One example he cites is that of shared-use vehicles. According to Elkind, fully autonomous cars could support a “Netflix-type subscription approach,” in which people hire a self-driving taxi to pick them up on demand (like a Lyft or UberX, but without the car’s owner at the wheel) The idea is that this type of service could be more convenient for many trips than traditional cabs or car-sharing services like Zipcar, which require vehicles to be picked up and returned at the same location. The fact that a car isn’t ready and waiting in the garage could be enough to encourage people to “bundle” trips, Elkind added, which is more efficient than making multiple round trips.
Shaheen sees further potential for automation to reduce reliance on personal cars beyond urban cores. “If you are in the suburbs and you aren’t too distant, could this be an on-demand, shared-use shuttle service? It serves as a form of public transit instead of building out more fixed-route transit,” she said. That notion has particular appeal at a time when the Highway Trust Fund is approaching insolvency.
“It’s becoming more challenging for local governments to find the funds to extend local transit services,” Shaheen said. “Could this be a way of creating more public-private partnerships to help fill the gaps that exist in the transportation network, without relying on the government to do it all? It could make the areas between suburban and urban areas not entirely car-dependent.”

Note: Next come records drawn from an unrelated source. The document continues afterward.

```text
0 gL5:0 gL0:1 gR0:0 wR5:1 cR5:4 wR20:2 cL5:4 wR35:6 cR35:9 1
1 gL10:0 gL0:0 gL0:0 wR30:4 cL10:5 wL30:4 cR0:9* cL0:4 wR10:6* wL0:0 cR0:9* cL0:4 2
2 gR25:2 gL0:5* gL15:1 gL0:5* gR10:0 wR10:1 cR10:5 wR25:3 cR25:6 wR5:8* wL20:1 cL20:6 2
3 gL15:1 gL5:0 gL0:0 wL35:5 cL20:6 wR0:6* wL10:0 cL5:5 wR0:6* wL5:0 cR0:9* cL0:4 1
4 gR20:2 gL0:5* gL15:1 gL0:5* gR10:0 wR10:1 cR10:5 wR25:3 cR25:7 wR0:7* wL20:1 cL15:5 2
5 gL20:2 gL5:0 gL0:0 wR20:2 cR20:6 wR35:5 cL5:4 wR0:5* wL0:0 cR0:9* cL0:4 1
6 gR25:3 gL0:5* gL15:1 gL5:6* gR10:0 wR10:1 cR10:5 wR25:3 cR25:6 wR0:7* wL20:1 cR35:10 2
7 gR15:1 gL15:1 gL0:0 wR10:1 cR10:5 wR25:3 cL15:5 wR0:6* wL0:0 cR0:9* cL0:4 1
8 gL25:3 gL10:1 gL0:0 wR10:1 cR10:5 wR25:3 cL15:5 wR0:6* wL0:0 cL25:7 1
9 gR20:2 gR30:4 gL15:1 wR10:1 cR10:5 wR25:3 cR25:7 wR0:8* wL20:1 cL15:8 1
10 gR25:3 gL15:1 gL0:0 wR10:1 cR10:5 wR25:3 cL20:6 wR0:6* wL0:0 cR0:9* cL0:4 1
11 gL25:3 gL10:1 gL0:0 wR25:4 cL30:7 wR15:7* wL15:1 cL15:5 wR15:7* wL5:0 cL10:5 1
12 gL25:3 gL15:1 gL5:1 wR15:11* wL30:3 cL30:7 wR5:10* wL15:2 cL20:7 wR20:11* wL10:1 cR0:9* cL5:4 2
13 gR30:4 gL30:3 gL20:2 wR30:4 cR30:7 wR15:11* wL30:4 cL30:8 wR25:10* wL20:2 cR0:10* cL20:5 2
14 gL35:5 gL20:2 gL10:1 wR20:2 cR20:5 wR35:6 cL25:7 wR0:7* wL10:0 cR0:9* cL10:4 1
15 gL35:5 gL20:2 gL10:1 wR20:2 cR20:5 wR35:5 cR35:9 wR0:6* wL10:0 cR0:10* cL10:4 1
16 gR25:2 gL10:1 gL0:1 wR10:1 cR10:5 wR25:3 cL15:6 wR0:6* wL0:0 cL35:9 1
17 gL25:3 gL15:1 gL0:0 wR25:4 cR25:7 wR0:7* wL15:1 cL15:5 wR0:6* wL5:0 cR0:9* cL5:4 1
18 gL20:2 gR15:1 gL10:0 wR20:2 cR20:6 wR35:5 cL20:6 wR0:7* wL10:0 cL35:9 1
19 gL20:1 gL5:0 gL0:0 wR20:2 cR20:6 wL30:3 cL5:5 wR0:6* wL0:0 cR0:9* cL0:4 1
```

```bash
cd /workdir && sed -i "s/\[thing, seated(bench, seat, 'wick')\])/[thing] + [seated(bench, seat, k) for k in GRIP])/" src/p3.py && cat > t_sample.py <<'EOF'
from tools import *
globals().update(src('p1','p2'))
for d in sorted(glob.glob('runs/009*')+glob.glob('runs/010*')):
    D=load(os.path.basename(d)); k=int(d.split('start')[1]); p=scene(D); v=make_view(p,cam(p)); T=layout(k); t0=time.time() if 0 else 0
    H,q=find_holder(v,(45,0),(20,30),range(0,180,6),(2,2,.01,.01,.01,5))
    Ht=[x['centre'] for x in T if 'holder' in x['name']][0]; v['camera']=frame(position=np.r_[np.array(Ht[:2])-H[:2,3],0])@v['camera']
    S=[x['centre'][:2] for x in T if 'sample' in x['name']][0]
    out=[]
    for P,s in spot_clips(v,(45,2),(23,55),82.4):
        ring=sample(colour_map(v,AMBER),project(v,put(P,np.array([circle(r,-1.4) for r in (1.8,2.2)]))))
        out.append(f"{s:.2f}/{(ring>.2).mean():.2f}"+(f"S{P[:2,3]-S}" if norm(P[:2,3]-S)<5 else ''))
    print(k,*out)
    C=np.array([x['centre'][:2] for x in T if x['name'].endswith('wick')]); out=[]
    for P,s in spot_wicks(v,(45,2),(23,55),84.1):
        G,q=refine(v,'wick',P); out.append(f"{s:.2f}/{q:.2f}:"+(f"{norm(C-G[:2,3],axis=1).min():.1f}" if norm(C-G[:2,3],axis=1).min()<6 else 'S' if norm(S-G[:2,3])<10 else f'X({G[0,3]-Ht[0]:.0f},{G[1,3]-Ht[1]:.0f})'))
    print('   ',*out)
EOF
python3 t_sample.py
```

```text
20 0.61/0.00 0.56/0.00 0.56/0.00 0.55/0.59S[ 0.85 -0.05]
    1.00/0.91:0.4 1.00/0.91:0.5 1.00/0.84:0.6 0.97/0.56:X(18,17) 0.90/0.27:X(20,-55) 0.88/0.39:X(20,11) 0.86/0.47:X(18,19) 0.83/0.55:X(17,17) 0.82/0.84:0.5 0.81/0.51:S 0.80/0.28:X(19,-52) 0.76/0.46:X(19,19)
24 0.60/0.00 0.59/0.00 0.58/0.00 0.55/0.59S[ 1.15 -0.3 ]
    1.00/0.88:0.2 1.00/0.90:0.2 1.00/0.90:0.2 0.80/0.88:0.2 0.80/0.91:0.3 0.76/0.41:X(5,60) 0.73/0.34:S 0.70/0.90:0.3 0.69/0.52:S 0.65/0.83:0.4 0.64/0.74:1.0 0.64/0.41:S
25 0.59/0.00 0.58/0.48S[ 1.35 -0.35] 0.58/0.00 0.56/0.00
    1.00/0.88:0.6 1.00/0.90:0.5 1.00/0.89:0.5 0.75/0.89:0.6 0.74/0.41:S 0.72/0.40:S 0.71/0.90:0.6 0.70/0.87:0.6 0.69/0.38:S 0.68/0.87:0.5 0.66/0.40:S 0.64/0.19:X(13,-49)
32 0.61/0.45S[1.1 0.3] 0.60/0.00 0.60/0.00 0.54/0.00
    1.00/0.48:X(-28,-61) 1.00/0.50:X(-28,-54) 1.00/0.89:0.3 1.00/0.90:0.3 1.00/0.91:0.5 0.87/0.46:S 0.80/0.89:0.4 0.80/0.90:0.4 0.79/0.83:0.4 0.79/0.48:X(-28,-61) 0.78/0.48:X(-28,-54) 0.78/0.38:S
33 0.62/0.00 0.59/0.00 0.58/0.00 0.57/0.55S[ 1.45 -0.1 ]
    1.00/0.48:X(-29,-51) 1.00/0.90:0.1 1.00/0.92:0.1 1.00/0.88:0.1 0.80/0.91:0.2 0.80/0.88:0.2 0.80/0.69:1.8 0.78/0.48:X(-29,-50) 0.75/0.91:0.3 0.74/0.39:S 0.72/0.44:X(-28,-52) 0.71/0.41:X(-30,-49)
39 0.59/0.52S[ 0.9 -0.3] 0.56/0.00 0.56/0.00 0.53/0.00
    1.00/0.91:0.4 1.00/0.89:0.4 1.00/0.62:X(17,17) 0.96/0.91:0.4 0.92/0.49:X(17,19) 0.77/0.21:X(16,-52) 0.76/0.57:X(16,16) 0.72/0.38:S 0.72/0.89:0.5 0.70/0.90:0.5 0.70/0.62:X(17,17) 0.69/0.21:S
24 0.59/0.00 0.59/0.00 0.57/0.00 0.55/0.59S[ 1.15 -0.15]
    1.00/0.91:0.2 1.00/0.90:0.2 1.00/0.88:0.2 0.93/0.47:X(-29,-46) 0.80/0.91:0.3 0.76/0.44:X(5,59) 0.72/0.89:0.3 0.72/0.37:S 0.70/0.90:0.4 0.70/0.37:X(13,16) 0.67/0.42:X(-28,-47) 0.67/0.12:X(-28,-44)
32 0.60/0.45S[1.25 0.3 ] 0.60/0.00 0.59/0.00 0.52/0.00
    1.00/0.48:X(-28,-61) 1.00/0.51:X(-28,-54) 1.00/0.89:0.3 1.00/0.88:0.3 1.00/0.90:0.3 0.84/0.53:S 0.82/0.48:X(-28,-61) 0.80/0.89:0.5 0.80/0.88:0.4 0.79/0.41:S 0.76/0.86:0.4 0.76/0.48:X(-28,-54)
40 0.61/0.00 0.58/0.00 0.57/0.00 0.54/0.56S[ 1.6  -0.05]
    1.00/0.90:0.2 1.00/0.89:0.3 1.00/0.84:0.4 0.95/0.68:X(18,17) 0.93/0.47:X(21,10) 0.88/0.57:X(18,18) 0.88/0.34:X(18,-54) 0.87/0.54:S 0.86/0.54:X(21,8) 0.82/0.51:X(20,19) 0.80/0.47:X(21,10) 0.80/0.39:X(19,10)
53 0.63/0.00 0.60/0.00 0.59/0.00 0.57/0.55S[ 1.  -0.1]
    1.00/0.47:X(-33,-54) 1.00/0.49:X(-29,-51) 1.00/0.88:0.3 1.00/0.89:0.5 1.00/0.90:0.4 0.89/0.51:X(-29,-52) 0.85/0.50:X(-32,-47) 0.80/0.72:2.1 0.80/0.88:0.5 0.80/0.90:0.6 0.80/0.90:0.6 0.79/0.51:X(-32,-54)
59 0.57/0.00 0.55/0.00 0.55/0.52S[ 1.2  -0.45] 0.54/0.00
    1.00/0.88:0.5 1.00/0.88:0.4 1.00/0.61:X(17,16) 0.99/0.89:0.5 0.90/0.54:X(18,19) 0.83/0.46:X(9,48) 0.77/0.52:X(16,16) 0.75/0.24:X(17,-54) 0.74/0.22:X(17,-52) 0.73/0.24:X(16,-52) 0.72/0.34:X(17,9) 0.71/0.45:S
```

Ultimately, the sweet spot for autonomous vehicles may look less like a personal pod in every garage and more like a mesh of integrated services. Because when it comes to maximizing the benefits of vehicle automation for both the environment and quality of life, highways flowing with synchronized chains of robotic personal cars come up short.
Imagine instead smart cities that are crisscrossed by driverless taxis; connected to each other by semi-autonomous shuttles; supplied goods by intelligent fleets of downsized trucks; and importantly, still served by buses and light rail, while privately owned passenger cars fade to a much smaller role in city life. “We should always be looking at non-[car] ways of moving people around,” said Elkind. “That should be priority number one.”
Efficiency on Autopilot
For trips where we continue to use personal cars occupied by a sole individual, Shaheen said the environmental benefits of autonomous and connected cars will depend in large part on just how autonomous we allow vehicles to become. The key, Shaheen suggested, is to prioritize efficiency — basically hard-coding “eco driving” into the system.
In theory, connected cars can organize themselves in such a way that minimizes waste and congestion. But that means giving up some independence at the individual car level, allowing a computer to block or override certain driving behaviors.
On the highway, autonomous vehicles can deliver relatively straightforward efficiency gains by reducing speed variation and unnecessary acceleration, Miller said. But these techniques are an “incremental improvement” relative to the gains that are possible with drafting on the highway. Like cyclists locked into formation in the Tour de France, autonomous vehicles equipped with sensors can wirelessly link together in “platoons” that increase fuel efficiency by reducing aerodynamic drag.
But on city streets, greater efficiencies could be realized by using automation to reshape our behavior. “A lot of ‘eco driving’ [tools] today are responding to your human behavior,” informing drivers about their performance rather than actively discouraging specific behaviors in advance, Shaheen said. The information display in a Toyota Prius, for example, will show your miles per gallon and might motivate you to avoid jackrabbit starts. But this kind of “eco driving” is passive and easily overridden. “When you’re late for work, you throw it out the window,” Shaheen said.
Vehicles that can communicate with each other and the infrastructure around them could create a more binding model. It’s hard to see this approach accepted for all routes at all times. Can you imagine gearheads and anxious commuters giving up the option to floor it when space allows?
But today there are already zones where special rules apply. In London, most motorists must pay a daily fee to drive in the city center, while plug-in cars including the Tesla Model S and Chevy Volt are exempt from the charge. With connected cars, such zones might favor vehicles in their lowest-carbon or most pedestrian-aware mode, or a setting that gives up the most power to the network to choreograph smooth traffic flow.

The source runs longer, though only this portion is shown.